Here you will learn how to find the solution of the differential equations reducible to variable separable form with examples.
Let’s begin –
Differential Equations Reducible to Variable Separable Form
Differential Equations of the form \(dy\over dx\) = f(ax + by + c) can be reduce to variable separable form by the substitution ax + by + c = 0 which can be cleared by the examples given below.

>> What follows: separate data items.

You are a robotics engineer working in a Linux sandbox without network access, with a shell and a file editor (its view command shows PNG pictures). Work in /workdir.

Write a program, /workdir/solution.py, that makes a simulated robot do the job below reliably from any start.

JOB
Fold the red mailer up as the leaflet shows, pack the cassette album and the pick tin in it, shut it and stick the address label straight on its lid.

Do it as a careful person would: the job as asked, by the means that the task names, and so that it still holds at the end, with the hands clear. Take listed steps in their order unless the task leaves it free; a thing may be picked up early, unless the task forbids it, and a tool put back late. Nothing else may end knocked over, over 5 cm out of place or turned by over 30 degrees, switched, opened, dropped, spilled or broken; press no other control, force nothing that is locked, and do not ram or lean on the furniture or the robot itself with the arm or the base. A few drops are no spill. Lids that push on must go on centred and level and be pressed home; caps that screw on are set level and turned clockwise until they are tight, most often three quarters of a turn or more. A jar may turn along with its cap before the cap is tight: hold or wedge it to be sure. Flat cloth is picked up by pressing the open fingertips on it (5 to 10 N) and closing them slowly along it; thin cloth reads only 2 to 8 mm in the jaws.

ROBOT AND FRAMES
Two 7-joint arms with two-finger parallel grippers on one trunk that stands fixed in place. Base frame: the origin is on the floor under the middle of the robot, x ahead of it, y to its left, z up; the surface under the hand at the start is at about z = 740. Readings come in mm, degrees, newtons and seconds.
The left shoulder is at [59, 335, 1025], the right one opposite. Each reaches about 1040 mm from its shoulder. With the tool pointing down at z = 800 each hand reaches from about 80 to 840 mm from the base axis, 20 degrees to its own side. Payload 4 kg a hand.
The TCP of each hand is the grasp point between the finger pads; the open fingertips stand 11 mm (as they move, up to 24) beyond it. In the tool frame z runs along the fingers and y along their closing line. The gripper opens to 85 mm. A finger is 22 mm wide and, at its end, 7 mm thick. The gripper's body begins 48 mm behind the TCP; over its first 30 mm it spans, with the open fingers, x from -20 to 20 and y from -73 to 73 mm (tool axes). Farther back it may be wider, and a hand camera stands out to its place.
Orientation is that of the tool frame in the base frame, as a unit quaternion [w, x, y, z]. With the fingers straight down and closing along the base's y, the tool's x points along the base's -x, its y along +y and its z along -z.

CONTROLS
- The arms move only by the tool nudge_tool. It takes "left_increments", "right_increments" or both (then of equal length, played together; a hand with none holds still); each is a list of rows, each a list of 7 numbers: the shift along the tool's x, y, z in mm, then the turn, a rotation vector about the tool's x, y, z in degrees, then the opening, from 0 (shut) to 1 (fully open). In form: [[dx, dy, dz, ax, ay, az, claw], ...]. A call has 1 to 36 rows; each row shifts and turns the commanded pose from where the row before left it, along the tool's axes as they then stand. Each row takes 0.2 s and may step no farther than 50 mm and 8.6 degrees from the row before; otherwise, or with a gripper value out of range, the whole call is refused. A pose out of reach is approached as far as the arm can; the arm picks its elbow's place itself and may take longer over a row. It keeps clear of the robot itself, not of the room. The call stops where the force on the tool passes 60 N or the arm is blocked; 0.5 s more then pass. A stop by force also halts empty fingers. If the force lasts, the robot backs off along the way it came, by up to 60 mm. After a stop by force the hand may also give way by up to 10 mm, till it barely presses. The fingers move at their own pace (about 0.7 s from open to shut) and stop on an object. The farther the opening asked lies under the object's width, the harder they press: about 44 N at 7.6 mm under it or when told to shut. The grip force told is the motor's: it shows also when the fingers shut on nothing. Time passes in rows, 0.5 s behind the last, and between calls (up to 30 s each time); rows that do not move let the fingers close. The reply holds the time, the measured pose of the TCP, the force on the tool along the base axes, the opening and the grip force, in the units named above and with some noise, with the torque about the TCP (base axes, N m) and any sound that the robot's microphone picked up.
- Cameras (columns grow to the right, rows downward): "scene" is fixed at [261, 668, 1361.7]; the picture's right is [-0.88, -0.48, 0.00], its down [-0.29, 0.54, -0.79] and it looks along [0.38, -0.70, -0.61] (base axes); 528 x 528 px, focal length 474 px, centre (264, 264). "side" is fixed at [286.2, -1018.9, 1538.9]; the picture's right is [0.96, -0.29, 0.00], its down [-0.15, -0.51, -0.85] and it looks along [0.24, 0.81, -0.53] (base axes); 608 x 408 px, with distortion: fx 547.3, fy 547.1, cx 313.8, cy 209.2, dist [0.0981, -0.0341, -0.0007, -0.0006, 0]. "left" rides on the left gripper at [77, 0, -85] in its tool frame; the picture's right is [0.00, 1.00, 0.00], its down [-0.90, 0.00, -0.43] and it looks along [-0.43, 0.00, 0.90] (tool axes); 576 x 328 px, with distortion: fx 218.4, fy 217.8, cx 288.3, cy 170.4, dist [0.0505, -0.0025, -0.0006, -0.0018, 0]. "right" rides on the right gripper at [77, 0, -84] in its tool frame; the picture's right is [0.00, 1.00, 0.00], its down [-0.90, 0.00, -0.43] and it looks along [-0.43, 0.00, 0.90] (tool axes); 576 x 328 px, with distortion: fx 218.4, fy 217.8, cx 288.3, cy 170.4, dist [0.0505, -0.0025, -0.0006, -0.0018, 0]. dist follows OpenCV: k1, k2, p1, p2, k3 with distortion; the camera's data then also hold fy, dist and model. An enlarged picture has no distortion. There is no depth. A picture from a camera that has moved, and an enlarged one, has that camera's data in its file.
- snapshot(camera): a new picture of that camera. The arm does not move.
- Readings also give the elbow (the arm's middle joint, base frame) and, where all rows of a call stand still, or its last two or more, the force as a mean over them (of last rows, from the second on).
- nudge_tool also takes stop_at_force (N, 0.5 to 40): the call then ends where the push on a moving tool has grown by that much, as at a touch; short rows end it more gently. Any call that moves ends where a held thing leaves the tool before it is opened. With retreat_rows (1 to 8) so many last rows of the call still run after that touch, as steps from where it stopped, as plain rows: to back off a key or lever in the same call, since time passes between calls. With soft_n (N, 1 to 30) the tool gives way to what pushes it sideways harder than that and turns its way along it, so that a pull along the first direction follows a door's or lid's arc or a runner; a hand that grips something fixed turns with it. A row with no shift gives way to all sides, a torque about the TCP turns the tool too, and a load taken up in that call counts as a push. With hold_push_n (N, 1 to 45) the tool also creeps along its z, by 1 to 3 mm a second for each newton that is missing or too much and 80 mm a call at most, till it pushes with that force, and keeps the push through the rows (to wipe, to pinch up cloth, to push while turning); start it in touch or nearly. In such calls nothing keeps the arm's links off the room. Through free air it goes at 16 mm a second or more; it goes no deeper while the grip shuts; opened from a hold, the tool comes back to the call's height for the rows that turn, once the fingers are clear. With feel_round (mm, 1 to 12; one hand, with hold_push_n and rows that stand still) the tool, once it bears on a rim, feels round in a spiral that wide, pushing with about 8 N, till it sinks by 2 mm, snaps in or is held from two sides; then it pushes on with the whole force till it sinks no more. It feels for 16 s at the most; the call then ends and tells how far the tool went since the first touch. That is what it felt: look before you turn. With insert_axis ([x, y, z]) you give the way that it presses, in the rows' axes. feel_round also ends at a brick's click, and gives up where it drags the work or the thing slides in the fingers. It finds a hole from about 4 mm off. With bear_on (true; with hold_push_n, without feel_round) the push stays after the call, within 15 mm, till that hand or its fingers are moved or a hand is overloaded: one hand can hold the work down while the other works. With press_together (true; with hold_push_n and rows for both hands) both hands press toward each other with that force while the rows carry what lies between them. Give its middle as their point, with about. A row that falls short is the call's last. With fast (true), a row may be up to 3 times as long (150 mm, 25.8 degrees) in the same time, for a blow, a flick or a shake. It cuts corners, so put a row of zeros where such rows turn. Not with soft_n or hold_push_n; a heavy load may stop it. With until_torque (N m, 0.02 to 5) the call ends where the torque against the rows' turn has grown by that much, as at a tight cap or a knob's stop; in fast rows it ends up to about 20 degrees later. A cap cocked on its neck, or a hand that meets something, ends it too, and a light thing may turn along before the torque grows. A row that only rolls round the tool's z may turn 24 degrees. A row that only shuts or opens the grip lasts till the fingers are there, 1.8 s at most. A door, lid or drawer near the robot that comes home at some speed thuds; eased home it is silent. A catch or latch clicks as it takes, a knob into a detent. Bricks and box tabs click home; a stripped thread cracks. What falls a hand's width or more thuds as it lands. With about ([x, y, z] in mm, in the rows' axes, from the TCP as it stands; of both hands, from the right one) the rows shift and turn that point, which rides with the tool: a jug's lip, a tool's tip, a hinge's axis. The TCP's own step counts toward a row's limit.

Example : Solve the differential equation : \(sin^{-1}\) \(dy\over dx\) = x + y
Solution : We are given that,
\(sin^{-1}\) \(dy\over dx\) = x + y
\(\implies\) \(dy\over dx\) = sin(x + y)
Let x + y = v. Then
1 + \(dy\over dx\) = \(dv\over dx\)
\(\implies\) \(dy\over dx\) = \(dv\over dx\) – 1
Putting x + y = v and \(dy\over dx\) = \(dv\over dx\) – 1 in the given differential equation, we get
\(dv\over dx\) – 1 = sin v
\(dv\over dx\) = 1 + sin v
\(1\over 1 + sin v\) dv = dx
Now, Integrating on both sides,
\(\int\) dx = \(\int\) \(1\over 1 + sin v\) dv
\(\int\) dx = \(\int\) \(1 – sin v\over 1 – sin^2 v\) dv
\(\int\) dx = \(\int\) \(1 – sin v\over cos^2 v\) dv
\(\int\) dx = \(\int\) \((sec^2 v – tan v sec v)\) dv
x = tan v – sec v + C
\(\implies\) x = tan (x + y) – sec (x + y) + C, which is the required solution.
Example : Solve the differential equation : \(dy\over dx\) = cos(x + y)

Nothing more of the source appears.